Dalam beberapa tahun terakhir, konsep "kolom kelima" telah digunakan secara luas lagi, terutama dalam konteks politik, dan banyak negara dan politisi mulai menuduh faksi politik lain bertindak sebagai "kolom kelima." Misalnya, Putin baru-baru ini menuduh warga negara Rusia yang menentang Kremlin sebagai "kolom kelima" dan "pengkhianat nasional" dalam upaya untuk melemahkan suara-suara yang tidak setuju di negara itu. Selain itu, campur tangan Rusia dalam pemilihan umum AS tahun 2016 telah membawa istilah ini ke klimaks, dengan banyak media dan politisi menyebut beberapa faksi sebagai "kolom kelima" yang berkolusi dengan kekuatan asing.

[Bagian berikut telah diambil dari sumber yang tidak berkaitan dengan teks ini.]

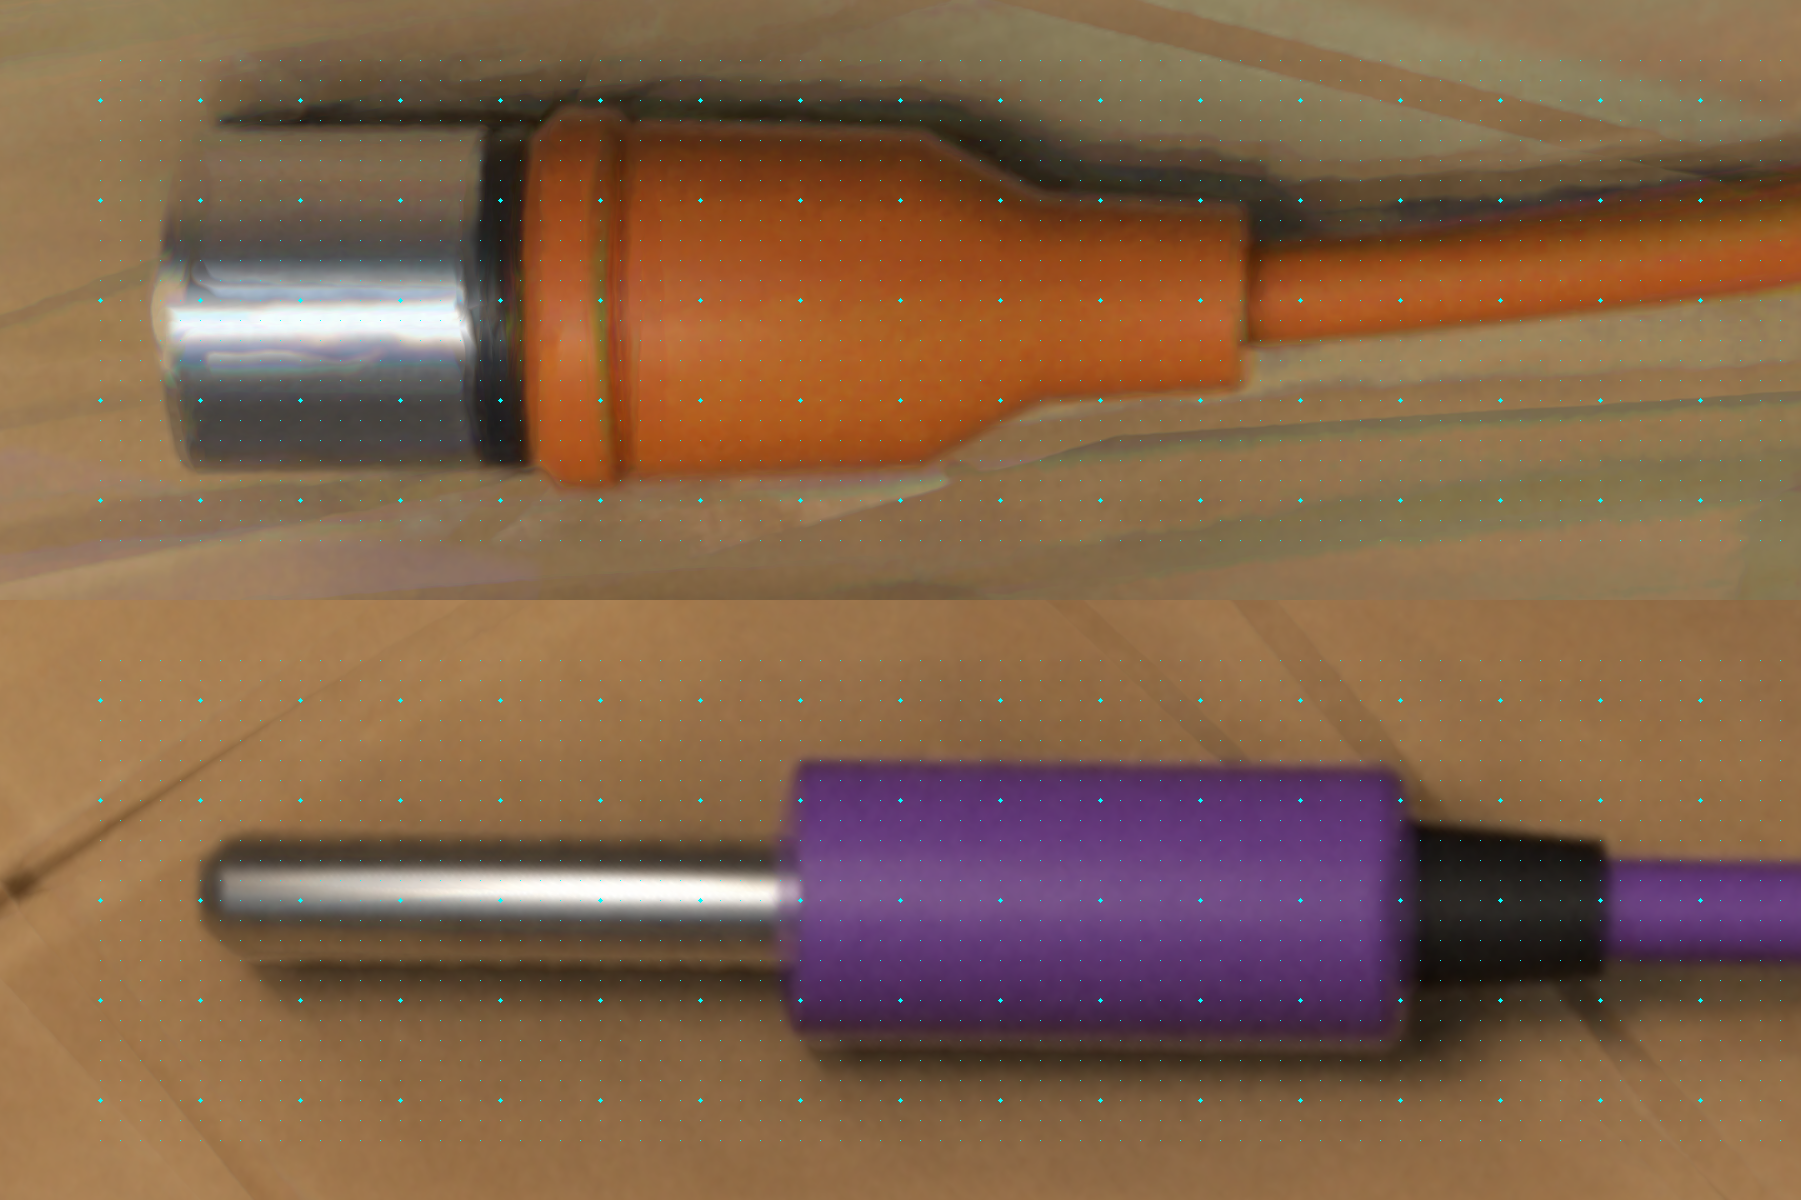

Pengaruh Budaya: Representasi Budaya Populer tentang Kolom Kelima"Sejarah tidak hanya terulang kembali, tetapi banyak tuduhan di arena politik saat ini masih berupa slogan, bukan diskusi mendalam tentang fakta."
Istilah "kolom kelima" tidak hanya menjadi istilah militer dan politik, tetapi pengaruhnya juga telah merambah ke dalam budaya populer. Drama Hemingway, The Fifth Column, menunjukkan bagaimana konsep ini telah menjadi bagian dari kesadaran sosial. Film, kartun, dan novel yang ditulis selama perang semuanya meminjam citra ini dalam berbagai tingkatan untuk menggambarkan tema-tema tentang penanganan permusuhan internal.
Singkatnya, sejarah "kolom kelima" adalah kisah kompleks tentang ketakutan, pengkhianatan, dan manipulasi politik, dan dunia saat ini sedang mengalami pemeriksaan ulang terhadap konsep-konsep serupa. Hal ini membuat kita bertanya-tanya: Di era ledakan informasi seperti ini, akankah perhatian berlebihan terhadap ancaman internal memengaruhi keharmonisan dan kepercayaan sosial?